Secara terminologis, niat didefinisikan sebagai QASHDU ASY-SYAI'I MUQTARINAN BI FI'LIHI (menyengaja sesuatu yang dibarengi dengan perbuatannya). Jika kesengajaan itu tidak dibarengi dengan perbuatan, maka ia disebut sebagai AZAM. Kedalaman makna niat ini menuntut seorang mukmin untuk senantiasa melakukan TAJDIDUN NIYAH (pembaruan niat) agar setiap aktivitas duniawi dapat bertransformasi menjadi nilai ukhrawi. Imam Al-Ghazali dalam Ihya Ulumuddin menjelaskan bahwa niat adalah penggerak jiwa menuju tujuan yang sesuai dengan maksud tertentu, baik itu dorongan duniawi maupun dorongan ukhrawi. Tanpa kejernihan niat, amal hanyalah raga yang tak bernyawa, sementara niat adalah ruh yang menghidupkannya.
النِّيَّةُ هِيَ انْبِعَاثُ النَّفْسِ وَتَوَجُّهُهَا إِلَى مَا تَرَاهُ مُوَافِقًا لِغَرَضِهَا، مِنْ جَلْبِ نَفْعٍ أَوْ دَفْعِ ضَرٍّ، حَالًا أَوْ مَآلًا. وَالشَّرْعُ خَصَّصَ اسْمَ النِّيَّةِ فِي لِسَانِ حَمَلَتِهِ بِالْإِرَادَةِ الْمُتَوَجِّهَةِ إِلَى الْفِعْلِ ابْتِغَاءً لِوَجْهِ اللهِ تَعَالَى وَامْتِثَالًا لِأَمْرِهِ
Terjemahan & Tafsir Mendalam Blok 2:
Niat adalah kebangkitan jiwa dan arah tujuannya menuju apa yang dipandangnya sesuai dengan tujuannya, baik berupa menarik manfaat atau menolak mudarat, secara langsung maupun di masa depan.
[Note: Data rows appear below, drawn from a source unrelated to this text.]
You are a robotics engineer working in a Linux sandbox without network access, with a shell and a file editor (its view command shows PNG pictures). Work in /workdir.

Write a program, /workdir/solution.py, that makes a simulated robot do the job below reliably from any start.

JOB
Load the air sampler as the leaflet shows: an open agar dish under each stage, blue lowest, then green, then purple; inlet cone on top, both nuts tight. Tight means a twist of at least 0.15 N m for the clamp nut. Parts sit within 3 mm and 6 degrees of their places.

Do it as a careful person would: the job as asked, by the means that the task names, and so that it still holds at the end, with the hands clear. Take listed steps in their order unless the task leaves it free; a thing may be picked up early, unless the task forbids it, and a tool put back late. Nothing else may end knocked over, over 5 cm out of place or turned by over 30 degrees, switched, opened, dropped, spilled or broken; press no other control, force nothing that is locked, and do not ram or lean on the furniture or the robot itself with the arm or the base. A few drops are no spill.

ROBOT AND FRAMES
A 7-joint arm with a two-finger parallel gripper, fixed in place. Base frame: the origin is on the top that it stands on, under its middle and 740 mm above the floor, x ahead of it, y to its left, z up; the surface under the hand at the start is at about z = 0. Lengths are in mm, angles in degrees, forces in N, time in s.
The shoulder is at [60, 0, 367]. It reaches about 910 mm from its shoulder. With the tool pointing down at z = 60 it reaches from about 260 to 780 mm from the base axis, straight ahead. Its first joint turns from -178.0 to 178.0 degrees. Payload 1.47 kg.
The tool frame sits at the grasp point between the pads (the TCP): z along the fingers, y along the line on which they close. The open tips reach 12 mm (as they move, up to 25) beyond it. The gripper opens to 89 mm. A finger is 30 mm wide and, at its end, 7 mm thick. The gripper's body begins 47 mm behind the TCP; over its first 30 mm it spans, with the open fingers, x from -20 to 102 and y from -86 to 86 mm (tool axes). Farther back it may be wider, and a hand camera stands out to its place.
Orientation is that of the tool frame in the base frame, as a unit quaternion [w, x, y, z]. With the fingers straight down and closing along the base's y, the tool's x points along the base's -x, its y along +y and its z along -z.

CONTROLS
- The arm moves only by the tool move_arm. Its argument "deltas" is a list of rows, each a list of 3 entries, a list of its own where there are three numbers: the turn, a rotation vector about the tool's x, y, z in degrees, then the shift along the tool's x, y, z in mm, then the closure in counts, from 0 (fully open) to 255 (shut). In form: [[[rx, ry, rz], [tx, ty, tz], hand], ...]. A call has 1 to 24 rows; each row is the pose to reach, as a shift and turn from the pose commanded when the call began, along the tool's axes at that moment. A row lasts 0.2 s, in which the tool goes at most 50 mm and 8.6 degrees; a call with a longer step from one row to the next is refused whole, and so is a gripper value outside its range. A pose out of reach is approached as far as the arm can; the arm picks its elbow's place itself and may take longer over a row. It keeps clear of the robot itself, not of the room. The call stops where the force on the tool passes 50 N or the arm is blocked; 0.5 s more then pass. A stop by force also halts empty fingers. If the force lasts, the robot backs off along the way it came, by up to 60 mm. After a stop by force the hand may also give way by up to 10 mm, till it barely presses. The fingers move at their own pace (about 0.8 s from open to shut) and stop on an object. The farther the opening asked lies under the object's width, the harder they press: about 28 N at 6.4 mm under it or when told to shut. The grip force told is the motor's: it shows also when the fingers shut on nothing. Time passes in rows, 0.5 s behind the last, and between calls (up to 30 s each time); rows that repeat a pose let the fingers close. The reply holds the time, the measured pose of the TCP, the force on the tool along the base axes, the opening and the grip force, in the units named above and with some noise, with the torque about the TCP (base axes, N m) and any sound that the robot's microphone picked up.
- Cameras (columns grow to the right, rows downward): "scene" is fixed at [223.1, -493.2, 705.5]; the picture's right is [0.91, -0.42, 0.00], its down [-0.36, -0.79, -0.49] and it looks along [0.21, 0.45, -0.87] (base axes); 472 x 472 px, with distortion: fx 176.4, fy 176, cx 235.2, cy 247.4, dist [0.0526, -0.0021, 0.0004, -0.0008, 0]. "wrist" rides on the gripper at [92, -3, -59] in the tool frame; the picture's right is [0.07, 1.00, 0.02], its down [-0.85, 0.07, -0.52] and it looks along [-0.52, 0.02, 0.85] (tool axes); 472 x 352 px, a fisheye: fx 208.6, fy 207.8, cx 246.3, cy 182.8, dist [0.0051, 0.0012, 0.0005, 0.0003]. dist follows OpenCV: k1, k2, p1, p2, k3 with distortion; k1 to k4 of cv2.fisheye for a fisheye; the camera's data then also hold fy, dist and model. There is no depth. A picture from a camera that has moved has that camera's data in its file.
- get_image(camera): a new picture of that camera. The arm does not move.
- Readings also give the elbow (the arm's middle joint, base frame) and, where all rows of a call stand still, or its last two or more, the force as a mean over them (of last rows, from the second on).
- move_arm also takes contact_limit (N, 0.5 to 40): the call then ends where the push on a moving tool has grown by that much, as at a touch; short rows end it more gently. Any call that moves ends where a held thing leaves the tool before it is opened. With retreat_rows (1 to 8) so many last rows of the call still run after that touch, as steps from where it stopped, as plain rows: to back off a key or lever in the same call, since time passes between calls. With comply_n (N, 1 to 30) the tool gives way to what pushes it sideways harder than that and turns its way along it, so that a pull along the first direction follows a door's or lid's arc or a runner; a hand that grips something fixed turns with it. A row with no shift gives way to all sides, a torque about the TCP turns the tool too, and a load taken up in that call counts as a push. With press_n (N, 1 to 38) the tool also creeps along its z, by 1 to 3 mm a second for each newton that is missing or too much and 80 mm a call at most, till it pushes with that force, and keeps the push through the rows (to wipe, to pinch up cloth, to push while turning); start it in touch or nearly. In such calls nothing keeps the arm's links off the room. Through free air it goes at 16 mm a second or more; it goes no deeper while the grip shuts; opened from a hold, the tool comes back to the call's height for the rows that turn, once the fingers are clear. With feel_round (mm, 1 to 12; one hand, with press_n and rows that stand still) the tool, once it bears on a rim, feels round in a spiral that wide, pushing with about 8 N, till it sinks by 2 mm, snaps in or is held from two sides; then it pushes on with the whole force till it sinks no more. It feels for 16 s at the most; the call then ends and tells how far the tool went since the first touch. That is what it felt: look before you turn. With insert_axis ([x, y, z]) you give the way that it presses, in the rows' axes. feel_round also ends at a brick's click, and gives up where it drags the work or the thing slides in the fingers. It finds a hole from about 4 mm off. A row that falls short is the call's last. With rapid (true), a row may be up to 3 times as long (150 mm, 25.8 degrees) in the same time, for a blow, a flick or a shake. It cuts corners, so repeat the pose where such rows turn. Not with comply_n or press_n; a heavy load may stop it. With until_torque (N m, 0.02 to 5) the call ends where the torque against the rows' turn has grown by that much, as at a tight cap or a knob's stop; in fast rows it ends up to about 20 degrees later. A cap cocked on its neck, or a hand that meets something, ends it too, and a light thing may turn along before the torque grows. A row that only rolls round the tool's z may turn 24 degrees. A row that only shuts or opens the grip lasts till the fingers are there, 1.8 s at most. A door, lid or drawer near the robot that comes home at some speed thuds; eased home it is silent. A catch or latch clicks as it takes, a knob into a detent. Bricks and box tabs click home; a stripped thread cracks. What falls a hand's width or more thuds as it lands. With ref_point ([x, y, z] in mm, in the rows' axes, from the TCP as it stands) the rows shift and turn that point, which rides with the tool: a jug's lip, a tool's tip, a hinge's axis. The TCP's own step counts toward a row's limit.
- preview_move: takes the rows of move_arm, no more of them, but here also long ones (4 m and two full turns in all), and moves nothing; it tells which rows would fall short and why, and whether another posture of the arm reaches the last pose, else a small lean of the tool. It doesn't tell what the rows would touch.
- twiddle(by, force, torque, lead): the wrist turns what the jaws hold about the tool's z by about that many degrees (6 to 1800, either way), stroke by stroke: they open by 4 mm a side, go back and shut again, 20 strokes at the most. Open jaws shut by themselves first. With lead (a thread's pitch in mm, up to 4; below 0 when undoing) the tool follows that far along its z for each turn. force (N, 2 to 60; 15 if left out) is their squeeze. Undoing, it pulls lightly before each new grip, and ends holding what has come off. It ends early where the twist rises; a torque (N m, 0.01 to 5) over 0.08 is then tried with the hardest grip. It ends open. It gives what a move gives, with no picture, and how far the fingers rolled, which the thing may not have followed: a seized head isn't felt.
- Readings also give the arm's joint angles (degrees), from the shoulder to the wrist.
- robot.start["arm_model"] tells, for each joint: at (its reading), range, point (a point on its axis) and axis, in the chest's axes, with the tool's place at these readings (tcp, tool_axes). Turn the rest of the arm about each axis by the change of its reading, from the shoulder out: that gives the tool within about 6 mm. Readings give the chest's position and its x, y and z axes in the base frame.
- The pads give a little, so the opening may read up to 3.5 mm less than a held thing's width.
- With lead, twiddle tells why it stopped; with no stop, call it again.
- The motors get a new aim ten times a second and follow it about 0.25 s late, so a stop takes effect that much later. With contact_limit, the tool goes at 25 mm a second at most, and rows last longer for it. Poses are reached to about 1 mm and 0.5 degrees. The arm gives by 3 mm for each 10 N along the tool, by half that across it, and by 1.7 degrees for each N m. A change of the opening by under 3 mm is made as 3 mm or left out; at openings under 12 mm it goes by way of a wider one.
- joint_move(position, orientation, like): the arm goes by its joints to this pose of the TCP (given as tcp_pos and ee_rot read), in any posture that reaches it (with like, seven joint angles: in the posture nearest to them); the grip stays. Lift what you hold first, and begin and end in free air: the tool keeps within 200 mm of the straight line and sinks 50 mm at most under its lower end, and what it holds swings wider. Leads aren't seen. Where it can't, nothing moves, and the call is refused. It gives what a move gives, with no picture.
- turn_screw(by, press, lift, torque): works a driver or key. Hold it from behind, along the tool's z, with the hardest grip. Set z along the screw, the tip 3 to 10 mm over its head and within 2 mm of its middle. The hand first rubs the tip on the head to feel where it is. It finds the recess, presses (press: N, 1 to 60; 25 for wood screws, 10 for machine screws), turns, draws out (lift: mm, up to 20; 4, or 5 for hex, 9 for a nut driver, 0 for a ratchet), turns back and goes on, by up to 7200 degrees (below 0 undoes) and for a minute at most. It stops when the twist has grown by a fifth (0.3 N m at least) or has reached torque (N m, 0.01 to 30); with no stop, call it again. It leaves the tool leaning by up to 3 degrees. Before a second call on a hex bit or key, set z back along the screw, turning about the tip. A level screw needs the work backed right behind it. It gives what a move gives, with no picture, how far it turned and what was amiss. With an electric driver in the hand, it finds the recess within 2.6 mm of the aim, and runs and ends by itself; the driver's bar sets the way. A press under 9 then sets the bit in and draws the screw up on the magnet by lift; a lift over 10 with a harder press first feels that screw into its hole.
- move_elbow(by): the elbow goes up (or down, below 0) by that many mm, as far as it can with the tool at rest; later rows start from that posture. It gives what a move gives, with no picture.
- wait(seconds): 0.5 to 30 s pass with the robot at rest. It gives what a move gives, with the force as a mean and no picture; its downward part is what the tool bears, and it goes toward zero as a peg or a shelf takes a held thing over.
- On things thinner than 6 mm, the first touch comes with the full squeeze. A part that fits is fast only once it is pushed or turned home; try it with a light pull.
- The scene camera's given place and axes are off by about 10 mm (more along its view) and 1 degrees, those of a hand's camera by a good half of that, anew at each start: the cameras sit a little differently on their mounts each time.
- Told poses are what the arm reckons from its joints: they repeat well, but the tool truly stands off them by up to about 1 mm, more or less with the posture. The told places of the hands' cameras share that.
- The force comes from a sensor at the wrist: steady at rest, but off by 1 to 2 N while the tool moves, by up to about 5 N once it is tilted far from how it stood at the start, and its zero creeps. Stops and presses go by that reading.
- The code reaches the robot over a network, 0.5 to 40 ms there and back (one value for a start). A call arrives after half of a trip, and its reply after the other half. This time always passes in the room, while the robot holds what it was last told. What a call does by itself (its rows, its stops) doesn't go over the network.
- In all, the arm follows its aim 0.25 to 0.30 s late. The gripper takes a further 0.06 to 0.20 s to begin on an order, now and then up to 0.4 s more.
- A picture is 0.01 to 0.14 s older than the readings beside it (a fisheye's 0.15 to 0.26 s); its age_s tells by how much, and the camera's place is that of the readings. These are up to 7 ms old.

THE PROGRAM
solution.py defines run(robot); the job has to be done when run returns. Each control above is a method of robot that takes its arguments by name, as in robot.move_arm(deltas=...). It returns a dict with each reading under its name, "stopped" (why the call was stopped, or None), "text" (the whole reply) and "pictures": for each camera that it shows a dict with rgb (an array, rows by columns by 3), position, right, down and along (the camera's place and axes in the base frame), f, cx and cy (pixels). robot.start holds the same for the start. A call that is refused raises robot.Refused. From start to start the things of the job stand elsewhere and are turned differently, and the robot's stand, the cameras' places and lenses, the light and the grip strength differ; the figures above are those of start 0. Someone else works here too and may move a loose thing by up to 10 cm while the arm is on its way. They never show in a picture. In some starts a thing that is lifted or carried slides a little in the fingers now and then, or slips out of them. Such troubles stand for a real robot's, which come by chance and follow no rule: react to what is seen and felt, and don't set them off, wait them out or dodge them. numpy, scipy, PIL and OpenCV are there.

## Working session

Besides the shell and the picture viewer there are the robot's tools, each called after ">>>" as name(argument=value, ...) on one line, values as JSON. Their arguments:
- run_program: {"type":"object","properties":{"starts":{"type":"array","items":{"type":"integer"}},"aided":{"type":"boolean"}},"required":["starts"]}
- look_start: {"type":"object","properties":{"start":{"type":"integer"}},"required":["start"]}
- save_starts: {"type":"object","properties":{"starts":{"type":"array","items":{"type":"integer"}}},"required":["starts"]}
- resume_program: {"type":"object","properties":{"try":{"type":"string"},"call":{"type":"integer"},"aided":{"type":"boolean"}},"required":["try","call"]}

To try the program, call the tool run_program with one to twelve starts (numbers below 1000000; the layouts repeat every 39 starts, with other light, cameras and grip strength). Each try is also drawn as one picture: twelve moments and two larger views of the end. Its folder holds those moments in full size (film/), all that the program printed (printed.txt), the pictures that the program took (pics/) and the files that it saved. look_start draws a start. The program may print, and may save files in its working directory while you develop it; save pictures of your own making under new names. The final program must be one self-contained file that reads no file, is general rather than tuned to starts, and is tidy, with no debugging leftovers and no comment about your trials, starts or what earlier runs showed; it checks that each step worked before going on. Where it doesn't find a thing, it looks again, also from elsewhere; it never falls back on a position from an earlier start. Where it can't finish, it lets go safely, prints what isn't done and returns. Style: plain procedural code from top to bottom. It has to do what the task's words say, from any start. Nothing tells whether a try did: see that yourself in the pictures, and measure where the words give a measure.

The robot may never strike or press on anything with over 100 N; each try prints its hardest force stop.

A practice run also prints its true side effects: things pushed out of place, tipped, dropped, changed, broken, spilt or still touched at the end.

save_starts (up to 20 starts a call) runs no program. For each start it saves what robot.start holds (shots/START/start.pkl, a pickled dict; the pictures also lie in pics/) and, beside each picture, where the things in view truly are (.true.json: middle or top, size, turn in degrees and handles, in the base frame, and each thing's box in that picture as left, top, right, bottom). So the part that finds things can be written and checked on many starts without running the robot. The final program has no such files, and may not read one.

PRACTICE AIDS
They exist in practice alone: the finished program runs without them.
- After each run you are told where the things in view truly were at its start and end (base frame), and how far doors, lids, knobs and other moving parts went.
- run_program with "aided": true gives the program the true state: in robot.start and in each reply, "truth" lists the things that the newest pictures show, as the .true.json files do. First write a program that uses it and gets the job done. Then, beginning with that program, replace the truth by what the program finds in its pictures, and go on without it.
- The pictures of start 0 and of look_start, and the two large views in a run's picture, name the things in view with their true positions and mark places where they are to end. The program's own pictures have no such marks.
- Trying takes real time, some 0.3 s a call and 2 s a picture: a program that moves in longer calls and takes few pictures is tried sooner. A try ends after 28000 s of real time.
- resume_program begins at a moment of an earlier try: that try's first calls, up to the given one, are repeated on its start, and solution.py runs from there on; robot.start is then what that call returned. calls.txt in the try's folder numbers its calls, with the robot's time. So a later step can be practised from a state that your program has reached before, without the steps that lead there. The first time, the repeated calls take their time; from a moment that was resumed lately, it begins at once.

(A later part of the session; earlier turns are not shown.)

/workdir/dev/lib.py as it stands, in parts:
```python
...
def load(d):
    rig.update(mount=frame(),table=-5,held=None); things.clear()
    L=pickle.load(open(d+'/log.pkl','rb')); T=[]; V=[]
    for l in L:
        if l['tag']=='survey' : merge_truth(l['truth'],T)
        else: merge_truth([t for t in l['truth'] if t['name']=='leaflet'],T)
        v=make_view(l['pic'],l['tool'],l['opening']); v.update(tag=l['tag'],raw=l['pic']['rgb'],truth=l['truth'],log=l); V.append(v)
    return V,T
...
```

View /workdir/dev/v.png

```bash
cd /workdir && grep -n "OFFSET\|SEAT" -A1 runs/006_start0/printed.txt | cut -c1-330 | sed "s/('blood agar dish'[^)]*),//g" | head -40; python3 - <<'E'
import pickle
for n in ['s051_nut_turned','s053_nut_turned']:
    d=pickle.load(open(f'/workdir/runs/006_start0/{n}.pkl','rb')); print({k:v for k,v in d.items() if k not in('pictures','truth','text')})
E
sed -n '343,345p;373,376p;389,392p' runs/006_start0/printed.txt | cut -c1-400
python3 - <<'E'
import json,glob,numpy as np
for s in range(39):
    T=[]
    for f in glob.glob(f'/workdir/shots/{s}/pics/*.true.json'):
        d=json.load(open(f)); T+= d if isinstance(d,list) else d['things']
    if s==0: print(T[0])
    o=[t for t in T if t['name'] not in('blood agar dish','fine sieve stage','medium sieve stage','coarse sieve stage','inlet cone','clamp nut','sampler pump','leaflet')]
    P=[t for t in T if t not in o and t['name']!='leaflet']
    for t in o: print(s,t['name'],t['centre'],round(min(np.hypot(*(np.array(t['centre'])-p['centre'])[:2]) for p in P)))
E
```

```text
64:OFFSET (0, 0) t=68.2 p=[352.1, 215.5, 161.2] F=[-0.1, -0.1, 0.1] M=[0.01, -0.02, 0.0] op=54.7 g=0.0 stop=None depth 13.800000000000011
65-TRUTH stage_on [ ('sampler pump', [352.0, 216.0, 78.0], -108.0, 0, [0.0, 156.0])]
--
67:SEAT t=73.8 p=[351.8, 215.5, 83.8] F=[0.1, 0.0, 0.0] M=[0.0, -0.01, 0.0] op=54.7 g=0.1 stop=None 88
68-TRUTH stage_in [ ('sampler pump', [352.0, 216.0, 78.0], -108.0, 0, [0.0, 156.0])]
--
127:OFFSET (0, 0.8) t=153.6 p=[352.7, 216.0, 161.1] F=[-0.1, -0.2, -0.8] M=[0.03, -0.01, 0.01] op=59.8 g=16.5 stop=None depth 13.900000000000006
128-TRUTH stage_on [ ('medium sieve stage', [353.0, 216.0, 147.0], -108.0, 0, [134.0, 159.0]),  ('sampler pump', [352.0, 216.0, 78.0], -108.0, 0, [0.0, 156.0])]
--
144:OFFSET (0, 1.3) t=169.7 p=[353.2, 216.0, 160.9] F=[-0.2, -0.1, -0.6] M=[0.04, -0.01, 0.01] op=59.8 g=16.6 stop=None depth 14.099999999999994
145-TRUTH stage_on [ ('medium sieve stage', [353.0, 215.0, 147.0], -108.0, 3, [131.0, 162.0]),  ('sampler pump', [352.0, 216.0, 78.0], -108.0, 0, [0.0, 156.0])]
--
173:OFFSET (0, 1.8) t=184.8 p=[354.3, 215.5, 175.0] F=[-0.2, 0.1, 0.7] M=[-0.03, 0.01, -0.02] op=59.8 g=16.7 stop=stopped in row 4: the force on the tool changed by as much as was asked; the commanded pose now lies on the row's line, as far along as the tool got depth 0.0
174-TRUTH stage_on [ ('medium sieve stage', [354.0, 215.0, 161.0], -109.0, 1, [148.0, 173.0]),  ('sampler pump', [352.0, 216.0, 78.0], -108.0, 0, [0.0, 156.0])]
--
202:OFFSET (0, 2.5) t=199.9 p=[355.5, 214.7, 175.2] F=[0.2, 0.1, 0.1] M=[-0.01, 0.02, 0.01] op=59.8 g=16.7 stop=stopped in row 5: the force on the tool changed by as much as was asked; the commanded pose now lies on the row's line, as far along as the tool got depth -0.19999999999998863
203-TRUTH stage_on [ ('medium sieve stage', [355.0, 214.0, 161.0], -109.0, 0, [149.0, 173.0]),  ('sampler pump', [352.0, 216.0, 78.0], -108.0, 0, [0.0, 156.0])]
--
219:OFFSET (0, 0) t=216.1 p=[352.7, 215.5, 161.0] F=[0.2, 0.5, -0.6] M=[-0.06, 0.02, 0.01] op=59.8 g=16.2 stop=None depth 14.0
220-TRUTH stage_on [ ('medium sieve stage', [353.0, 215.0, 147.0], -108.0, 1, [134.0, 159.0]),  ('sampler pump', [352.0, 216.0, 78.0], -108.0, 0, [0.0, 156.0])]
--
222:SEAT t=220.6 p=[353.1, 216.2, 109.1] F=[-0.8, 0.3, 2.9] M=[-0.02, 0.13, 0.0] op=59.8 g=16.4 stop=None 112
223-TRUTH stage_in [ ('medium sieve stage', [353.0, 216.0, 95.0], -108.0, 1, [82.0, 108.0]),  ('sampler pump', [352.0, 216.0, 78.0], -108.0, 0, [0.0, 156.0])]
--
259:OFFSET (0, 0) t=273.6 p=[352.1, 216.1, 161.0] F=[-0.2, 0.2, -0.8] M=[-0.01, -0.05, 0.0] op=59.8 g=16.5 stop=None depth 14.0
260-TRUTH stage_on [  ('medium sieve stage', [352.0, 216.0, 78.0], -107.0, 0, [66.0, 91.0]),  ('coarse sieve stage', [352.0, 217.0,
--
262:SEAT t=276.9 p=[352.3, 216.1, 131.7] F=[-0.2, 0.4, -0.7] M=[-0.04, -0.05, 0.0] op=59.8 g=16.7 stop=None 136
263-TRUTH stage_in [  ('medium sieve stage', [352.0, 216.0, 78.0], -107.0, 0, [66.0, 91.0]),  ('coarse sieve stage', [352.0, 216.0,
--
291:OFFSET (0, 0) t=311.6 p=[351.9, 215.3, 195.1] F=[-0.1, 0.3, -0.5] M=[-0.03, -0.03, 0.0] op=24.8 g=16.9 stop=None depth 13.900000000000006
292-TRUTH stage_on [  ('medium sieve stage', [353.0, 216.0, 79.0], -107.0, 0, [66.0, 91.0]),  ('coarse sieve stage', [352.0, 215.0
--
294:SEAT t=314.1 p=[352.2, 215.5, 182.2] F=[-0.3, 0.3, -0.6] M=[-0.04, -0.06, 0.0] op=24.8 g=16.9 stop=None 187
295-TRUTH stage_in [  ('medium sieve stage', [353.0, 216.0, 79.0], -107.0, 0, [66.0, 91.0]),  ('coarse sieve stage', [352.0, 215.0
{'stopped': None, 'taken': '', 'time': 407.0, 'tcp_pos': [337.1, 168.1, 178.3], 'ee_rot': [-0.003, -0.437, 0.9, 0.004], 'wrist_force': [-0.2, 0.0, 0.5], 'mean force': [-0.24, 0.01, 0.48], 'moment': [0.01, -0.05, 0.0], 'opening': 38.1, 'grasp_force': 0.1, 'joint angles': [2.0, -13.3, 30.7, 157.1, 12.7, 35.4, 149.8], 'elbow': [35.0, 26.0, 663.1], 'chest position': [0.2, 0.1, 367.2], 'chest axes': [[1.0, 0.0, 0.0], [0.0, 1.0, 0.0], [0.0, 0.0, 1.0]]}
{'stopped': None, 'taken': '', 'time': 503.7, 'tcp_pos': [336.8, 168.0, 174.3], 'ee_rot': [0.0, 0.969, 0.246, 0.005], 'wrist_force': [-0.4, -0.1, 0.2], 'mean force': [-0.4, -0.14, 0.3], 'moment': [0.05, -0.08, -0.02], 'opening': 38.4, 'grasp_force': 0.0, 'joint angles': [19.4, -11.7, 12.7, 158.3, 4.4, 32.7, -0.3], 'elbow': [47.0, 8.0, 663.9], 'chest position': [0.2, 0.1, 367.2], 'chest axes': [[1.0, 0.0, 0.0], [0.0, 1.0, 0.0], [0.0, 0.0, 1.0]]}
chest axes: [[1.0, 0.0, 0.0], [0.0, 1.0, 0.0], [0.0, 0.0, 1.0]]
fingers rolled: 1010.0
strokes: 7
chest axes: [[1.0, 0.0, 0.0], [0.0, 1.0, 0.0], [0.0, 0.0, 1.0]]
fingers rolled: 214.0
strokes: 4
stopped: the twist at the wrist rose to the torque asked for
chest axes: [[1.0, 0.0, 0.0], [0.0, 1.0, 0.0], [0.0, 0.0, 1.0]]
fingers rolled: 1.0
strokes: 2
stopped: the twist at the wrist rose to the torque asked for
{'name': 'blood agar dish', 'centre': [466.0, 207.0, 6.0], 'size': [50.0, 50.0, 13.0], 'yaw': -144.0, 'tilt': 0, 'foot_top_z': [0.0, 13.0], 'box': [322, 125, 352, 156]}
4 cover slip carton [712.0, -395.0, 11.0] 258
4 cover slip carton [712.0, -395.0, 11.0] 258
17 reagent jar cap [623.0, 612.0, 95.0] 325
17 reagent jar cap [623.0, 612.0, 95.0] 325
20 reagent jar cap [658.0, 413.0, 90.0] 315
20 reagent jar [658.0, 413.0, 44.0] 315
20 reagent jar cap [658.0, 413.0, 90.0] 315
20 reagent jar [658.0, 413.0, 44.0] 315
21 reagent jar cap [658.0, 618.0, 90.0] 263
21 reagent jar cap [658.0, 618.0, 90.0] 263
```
Syariat mengkhususkan istilah niat dalam lisan para pengembannya dengan kehendak yang diarahkan pada perbuatan demi mengharap wajah Allah Ta'ala dan sebagai bentuk kepatuhan terhadap perintah-Nya. Penjelasan ini menekankan bahwa niat bukan sekadar ucapan di lisan (TALAFUDZ), melainkan kondisi psikologis dan spiritual yang sadar. Dalam kajian akidah, niat menjadi pembeda utama antara Ikhlas dan Riya. Ikhlas menuntut pembersihan niat dari segala campuran kepentingan makhluk, sedangkan riya adalah syirik kecil yang membatalkan pahala amal meskipun secara lahiriah amal tersebut tampak agung.
Urgensi niat kemudian diformulasikan oleh para fuqaha ke dalam sebuah kaidah fiqih yang sangat masyhur. Kaidah ini menjadi payung hukum bagi ribuan persoalan cabang (furu'iyyah) dalam hukum Islam. Prinsip ini menegaskan bahwa setiap tindakan hukum, baik dalam ranah ibadah maupun muamalah, akan dinilai berdasarkan maksud dan tujuan dari pelakunya. Hal ini memberikan fleksibilitas sekaligus ketegasan dalam hukum Islam, di mana sesuatu yang secara lahiriah tampak sama bisa memiliki konsekuensi hukum yang berbeda total karena perbedaan niat di balik tindakan tersebut.